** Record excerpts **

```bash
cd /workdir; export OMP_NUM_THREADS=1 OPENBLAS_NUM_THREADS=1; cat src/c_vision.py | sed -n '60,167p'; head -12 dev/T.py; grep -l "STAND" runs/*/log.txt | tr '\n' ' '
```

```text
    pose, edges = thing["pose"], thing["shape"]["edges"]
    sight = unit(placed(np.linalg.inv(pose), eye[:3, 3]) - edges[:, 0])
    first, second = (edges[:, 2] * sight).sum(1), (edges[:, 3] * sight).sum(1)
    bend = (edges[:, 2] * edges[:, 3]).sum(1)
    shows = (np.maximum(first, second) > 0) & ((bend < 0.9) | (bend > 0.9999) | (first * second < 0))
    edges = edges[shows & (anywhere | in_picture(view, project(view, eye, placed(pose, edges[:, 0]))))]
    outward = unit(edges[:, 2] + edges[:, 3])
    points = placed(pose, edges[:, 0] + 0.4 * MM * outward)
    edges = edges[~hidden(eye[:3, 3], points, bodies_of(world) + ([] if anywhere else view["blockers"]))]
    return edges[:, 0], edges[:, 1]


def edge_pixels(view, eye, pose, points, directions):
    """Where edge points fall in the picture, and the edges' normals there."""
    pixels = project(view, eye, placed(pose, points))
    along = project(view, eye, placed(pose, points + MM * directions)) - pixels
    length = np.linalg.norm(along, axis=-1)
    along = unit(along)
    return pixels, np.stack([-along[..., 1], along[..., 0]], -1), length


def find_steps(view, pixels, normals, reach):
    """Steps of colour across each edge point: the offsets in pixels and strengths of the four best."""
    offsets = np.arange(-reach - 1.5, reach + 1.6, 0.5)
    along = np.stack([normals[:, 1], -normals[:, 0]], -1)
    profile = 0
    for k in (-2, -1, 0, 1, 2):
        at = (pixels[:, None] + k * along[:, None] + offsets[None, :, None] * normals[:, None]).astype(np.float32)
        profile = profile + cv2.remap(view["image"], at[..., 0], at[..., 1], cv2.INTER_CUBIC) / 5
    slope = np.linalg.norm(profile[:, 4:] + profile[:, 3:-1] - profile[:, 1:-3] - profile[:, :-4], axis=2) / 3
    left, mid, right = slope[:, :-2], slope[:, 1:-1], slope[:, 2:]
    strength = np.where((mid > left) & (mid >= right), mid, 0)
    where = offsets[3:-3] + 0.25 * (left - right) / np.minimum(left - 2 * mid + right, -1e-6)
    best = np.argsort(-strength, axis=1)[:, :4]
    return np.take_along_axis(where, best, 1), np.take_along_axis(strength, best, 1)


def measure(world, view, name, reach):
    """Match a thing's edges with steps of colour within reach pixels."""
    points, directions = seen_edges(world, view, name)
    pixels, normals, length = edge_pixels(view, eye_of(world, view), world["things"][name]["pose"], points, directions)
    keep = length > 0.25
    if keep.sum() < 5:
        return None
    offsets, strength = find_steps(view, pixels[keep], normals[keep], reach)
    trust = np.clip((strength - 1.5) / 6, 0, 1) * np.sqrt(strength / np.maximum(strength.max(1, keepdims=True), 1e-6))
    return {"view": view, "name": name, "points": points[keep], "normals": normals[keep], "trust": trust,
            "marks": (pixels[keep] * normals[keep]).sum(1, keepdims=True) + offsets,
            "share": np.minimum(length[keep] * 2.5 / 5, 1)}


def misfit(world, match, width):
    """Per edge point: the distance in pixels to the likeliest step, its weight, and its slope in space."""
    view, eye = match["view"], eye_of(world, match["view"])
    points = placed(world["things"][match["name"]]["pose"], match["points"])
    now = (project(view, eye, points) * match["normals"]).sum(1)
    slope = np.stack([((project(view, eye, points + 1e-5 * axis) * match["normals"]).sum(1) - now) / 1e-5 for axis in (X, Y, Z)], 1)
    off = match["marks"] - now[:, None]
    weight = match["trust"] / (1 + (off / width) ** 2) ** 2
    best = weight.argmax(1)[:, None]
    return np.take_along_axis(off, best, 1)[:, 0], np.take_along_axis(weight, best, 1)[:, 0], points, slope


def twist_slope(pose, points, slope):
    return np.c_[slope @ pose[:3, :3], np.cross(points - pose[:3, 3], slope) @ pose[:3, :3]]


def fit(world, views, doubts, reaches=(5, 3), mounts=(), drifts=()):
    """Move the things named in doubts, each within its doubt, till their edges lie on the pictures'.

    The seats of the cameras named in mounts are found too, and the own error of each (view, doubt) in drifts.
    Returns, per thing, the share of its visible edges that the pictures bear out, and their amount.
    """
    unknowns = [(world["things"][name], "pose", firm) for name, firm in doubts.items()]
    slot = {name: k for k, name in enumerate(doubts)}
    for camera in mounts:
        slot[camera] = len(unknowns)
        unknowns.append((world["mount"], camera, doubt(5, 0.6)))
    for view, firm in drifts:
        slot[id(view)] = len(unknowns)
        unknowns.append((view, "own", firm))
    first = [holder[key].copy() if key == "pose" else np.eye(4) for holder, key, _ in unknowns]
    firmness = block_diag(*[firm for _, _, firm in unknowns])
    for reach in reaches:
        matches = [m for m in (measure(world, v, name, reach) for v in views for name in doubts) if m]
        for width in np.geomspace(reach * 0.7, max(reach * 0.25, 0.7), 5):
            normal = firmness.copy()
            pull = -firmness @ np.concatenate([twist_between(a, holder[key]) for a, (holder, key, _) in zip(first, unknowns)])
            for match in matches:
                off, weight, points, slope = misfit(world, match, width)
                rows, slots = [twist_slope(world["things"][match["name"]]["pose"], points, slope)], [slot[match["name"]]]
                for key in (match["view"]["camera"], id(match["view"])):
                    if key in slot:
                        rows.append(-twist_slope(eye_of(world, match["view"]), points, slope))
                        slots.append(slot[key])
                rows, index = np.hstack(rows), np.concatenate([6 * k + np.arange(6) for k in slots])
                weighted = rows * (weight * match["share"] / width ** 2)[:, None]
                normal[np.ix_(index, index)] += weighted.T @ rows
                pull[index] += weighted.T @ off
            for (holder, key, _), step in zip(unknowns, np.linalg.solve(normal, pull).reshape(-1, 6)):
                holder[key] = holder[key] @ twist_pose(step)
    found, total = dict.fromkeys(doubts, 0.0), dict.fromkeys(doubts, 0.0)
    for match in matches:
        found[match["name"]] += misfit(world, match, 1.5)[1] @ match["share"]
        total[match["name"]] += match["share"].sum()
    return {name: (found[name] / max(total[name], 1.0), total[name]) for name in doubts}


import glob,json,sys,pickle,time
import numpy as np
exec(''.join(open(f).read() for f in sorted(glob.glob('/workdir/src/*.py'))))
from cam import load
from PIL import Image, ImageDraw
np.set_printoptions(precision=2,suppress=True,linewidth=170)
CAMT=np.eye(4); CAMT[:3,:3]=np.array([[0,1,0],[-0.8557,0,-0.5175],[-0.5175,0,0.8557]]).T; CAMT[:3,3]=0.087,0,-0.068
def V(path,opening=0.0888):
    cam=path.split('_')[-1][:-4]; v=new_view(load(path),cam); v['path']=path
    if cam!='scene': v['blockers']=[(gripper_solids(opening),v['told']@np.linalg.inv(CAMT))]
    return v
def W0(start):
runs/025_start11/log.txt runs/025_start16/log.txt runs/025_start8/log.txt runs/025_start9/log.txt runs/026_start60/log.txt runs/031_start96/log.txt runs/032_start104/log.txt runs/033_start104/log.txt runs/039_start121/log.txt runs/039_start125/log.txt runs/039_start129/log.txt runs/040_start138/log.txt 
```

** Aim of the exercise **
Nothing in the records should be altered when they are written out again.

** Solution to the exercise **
```bash
cd /workdir; export OMP_NUM_THREADS=1 OPENBLAS_NUM_THREADS=1; cat src/c_vision.py | sed -n '60,167p'; head -12 dev/T.py; grep -l "STAND" runs/*/log.txt | tr '\n' ' '
```

```text
    pose, edges = thing["pose"], thing["shape"]["edges"]
    sight = unit(placed(np.linalg.inv(pose), eye[:3, 3]) - edges[:, 0])
    first, second = (edges[:, 2] * sight).sum(1), (edges[:, 3] * sight).sum(1)
    bend = (edges[:, 2] * edges[:, 3]).sum(1)
    shows = (np.maximum(first, second) > 0) & ((bend < 0.9) | (bend > 0.9999) | (first * second < 0))
    edges = edges[shows & (anywhere | in_picture(view, project(view, eye, placed(pose, edges[:, 0]))))]
    outward = unit(edges[:, 2] + edges[:, 3])
    points = placed(pose, edges[:, 0] + 0.4 * MM * outward)
    edges = edges[~hidden(eye[:3, 3], points, bodies_of(world) + ([] if anywhere else view["blockers"]))]
    return edges[:, 0], edges[:, 1]


def edge_pixels(view, eye, pose, points, directions):
    """Where edge points fall in the picture, and the edges' normals there."""
    pixels = project(view, eye, placed(pose, points))
    along = project(view, eye, placed(pose, points + MM * directions)) - pixels
    length = np.linalg.norm(along, axis=-1)
    along = unit(along)
    return pixels, np.stack([-along[..., 1], along[..., 0]], -1), length


def find_steps(view, pixels, normals, reach):
    """Steps of colour across each edge point: the offsets in pixels and strengths of the four best."""
    offsets = np.arange(-reach - 1.5, reach + 1.6, 0.5)
    along = np.stack([normals[:, 1], -normals[:, 0]], -1)
    profile = 0
    for k in (-2, -1, 0, 1, 2):
        at = (pixels[:, None] + k * along[:, None] + offsets[None, :, None] * normals[:, None]).astype(np.float32)
        profile = profile + cv2.remap(view["image"], at[..., 0], at[..., 1], cv2.INTER_CUBIC) / 5
    slope = np.linalg.norm(profile[:, 4:] + profile[:, 3:-1] - profile[:, 1:-3] - profile[:, :-4], axis=2) / 3
    left, mid, right = slope[:, :-2], slope[:, 1:-1], slope[:, 2:]
    strength = np.where((mid > left) & (mid >= right), mid, 0)
    where = offsets[3:-3] + 0.25 * (left - right) / np.minimum(left - 2 * mid + right, -1e-6)
    best = np.argsort(-strength, axis=1)[:, :4]
    return np.take_along_axis(where, best, 1), np.take_along_axis(strength, best, 1)


def measure(world, view, name, reach):
    """Match a thing's edges with steps of colour within reach pixels."""
    points, directions = seen_edges(world, view, name)
    pixels, normals, length = edge_pixels(view, eye_of(world, view), world["things"][name]["pose"], points, directions)
    keep = length > 0.25
    if keep.sum() < 5:
        return None
    offsets, strength = find_steps(view, pixels[keep], normals[keep], reach)
    trust = np.clip((strength - 1.5) / 6, 0, 1) * np.sqrt(strength / np.maximum(strength.max(1, keepdims=True), 1e-6))
    return {"view": view, "name": name, "points": points[keep], "normals": normals[keep], "trust": trust,
            "marks": (pixels[keep] * normals[keep]).sum(1, keepdims=True) + offsets,
            "share": np.minimum(length[keep] * 2.5 / 5, 1)}


def misfit(world, match, width):
    """Per edge point: the distance in pixels to the likeliest step, its weight, and its slope in space."""
    view, eye = match["view"], eye_of(world, match["view"])
    points = placed(world["things"][match["name"]]["pose"], match["points"])
    now = (project(view, eye, points) * match["normals"]).sum(1)
    slope = np.stack([((project(view, eye, points + 1e-5 * axis) * match["normals"]).sum(1) - now) / 1e-5 for axis in (X, Y, Z)], 1)
    off = match["marks"] - now[:, None]
    weight = match["trust"] / (1 + (off / width) ** 2) ** 2
    best = weight.argmax(1)[:, None]
    return np.take_along_axis(off, best, 1)[:, 0], np.take_along_axis(weight, best, 1)[:, 0], points, slope


def twist_slope(pose, points, slope):
    return np.c_[slope @ pose[:3, :3], np.cross(points - pose[:3, 3], slope) @ pose[:3, :3]]


def fit(world, views, doubts, reaches=(5, 3), mounts=(), drifts=()):
    """Move the things named in doubts, each within its doubt, till their edges lie on the pictures'.

    The seats of the cameras named in mounts are found too, and the own error of each (view, doubt) in drifts.
    Returns, per thing, the share of its visible edges that the pictures bear out, and their amount.
    """
    unknowns = [(world["things"][name], "pose", firm) for name, firm in doubts.items()]
    slot = {name: k for k, name in enumerate(doubts)}
    for camera in mounts:
        slot[camera] = len(unknowns)
        unknowns.append((world["mount"], camera, doubt(5, 0.6)))
    for view, firm in drifts:
        slot[id(view)] = len(unknowns)
        unknowns.append((view, "own", firm))
    first = [holder[key].copy() if key == "pose" else np.eye(4) for holder, key, _ in unknowns]
    firmness = block_diag(*[firm for _, _, firm in unknowns])
    for reach in reaches:
        matches = [m for m in (measure(world, v, name, reach) for v in views for name in doubts) if m]
        for width in np.geomspace(reach * 0.7, max(reach * 0.25, 0.7), 5):
            normal = firmness.copy()
            pull = -firmness @ np.concatenate([twist_between(a, holder[key]) for a, (holder, key, _) in zip(first, unknowns)])
            for match in matches:
                off, weight, points, slope = misfit(world, match, width)
                rows, slots = [twist_slope(world["things"][match["name"]]["pose"], points, slope)], [slot[match["name"]]]
                for key in (match["view"]["camera"], id(match["view"])):
                    if key in slot:
                        rows.append(-twist_slope(eye_of(world, match["view"]), points, slope))
                        slots.append(slot[key])
                rows, index = np.hstack(rows), np.concatenate([6 * k + np.arange(6) for k in slots])
                weighted = rows * (weight * match["share"] / width ** 2)[:, None]
                normal[np.ix_(index, index)] += weighted.T @ rows
                pull[index] += weighted.T @ off
            for (holder, key, _), step in zip(unknowns, np.linalg.solve(normal, pull).reshape(-1, 6)):
                holder[key] = holder[key] @ twist_pose(step)
    found, total = dict.fromkeys(doubts, 0.0), dict.fromkeys(doubts, 0.0)
    for match in matches:
        found[match["name"]] += misfit(world, match, 1.5)[1] @ match["share"]
        total[match["name"]] += match["share"].sum()
    return {name: (found[name] / max(total[name], 1.0), total[name]) for name in doubts}


import glob,json,sys,pickle,time
import numpy as np
exec(''.join(open(f).read() for f in sorted(glob.glob('/workdir/src/*.py'))))
from cam import load
from PIL import Image, ImageDraw
np.set_printoptions(precision=2,suppress=True,linewidth=170)
CAMT=np.eye(4); CAMT[:3,:3]=np.array([[0,1,0],[-0.8557,0,-0.5175],[-0.5175,0,0.8557]]).T; CAMT[:3,3]=0.087,0,-0.068
def V(path,opening=0.0888):
    cam=path.split('_')[-1][:-4]; v=new_view(load(path),cam); v['path']=path
    if cam!='scene': v['blockers']=[(gripper_solids(opening),v['told']@np.linalg.inv(CAMT))]
    return v
def W0(start):
runs/025_start11/log.txt runs/025_start16/log.txt runs/025_start8/log.txt runs/025_start9/log.txt runs/026_start60/log.txt runs/031_start96/log.txt runs/032_start104/log.txt runs/033_start104/log.txt runs/039_start121/log.txt runs/039_start125/log.txt runs/039_start129/log.txt runs/040_start138/log.txt 
```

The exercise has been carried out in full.